This works because there can only be one implementation of Testable for any given type, and so X::T is fully determined for any given type X. This, in turn, means that the associated type T needs to be a fully-specified type; for references, that include a lifetime annotation.
Consider what would happen if the lifetime were unknown. How is the compiler supposed to know what lifetime parameter it should substitute? Since the associated type in itself isn't constrained in any way, there is no way for the compiler to infer the lifetime in the way it could if the type were actually used in a piece of code.

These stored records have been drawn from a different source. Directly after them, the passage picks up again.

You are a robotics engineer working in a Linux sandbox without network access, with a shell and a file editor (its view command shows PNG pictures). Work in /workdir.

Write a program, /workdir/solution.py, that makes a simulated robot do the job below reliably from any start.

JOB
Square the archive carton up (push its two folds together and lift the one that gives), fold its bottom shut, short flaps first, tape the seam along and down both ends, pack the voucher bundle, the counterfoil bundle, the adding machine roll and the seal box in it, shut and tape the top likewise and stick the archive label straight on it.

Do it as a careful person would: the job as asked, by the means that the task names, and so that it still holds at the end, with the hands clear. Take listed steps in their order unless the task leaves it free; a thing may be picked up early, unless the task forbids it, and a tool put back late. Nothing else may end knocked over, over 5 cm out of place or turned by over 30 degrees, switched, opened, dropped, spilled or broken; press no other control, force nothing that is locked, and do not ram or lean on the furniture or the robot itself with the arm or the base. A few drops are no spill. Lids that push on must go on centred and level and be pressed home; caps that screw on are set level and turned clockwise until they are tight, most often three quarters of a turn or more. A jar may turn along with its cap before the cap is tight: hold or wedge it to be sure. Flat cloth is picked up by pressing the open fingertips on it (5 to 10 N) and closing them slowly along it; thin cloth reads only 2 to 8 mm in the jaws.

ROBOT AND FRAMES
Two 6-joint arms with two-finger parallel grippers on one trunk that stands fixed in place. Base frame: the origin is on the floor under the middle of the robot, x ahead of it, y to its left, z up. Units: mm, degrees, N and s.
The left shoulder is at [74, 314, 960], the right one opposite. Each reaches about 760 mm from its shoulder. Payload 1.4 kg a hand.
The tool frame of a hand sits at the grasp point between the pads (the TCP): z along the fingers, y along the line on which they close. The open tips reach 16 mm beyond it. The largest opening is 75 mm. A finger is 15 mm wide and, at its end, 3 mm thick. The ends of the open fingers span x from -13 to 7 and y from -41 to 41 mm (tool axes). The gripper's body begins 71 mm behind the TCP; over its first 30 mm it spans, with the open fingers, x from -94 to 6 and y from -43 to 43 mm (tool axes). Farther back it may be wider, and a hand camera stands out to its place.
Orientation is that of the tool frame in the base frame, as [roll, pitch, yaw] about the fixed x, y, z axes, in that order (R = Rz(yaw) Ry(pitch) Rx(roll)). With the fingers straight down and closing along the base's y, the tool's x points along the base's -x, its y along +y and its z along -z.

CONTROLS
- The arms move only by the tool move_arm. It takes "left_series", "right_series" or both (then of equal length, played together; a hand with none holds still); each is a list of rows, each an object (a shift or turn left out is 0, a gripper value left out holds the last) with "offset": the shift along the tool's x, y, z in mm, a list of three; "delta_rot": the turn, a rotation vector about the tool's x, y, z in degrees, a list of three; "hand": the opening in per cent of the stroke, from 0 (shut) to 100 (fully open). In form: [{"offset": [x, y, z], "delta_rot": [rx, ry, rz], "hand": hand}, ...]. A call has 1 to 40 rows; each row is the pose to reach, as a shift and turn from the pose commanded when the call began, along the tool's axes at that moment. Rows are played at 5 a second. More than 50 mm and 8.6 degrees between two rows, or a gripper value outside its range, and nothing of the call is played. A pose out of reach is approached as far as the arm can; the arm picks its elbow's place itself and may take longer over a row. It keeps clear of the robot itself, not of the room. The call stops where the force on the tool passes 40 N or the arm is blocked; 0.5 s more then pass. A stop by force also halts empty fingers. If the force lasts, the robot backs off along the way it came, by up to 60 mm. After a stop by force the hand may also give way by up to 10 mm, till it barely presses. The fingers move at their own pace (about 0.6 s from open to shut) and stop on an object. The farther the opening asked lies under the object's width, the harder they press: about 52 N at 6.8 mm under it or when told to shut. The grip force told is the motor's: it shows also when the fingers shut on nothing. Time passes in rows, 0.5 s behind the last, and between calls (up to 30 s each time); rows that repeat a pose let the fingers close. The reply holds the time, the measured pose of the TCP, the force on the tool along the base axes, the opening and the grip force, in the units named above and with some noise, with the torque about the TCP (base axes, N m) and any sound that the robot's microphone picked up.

For example, what is the following piece of code supposed to mean?
trait GetValue {
type T;
fn get_value(&self) -> T;
}
struct Foo {
string: String
}
impl GetValue for Foo {
type T = &str;
fn get_value(&self) -> Self::T {
&self.string
}
}
fn main() {
let string: &'static str = Foo.get_value();
}
If there are no lifetime annotations, then how is the compiler supposed to know that the code above is invalid? There's nothing that would tell it that the returned string reference is tied to the lifetime of self or that it's otherwise not valid for the 'static lifetime.
Your confusion might be that you think that Rust generics are like C macros or C++ templates. They aren't. When you write an associated type, the compiler doesn't, can't, simply copy-paste its definition syntactically at the use site. (That would be disastrous, because it would change the meaning of the trait based on the interaction of lifetime elision and the concrete trait definition/impl for each specific type). Thus, the following declarations aren't equivalent:
impl Foo {
// desugars to: fn get_value<'a>(&'a self) -> &'a str
fn get_value(&self) -> &str { ... }
}
impl GetValue for Foo {
type T = &'b str; // NB: 'b has to come from somewhere, too!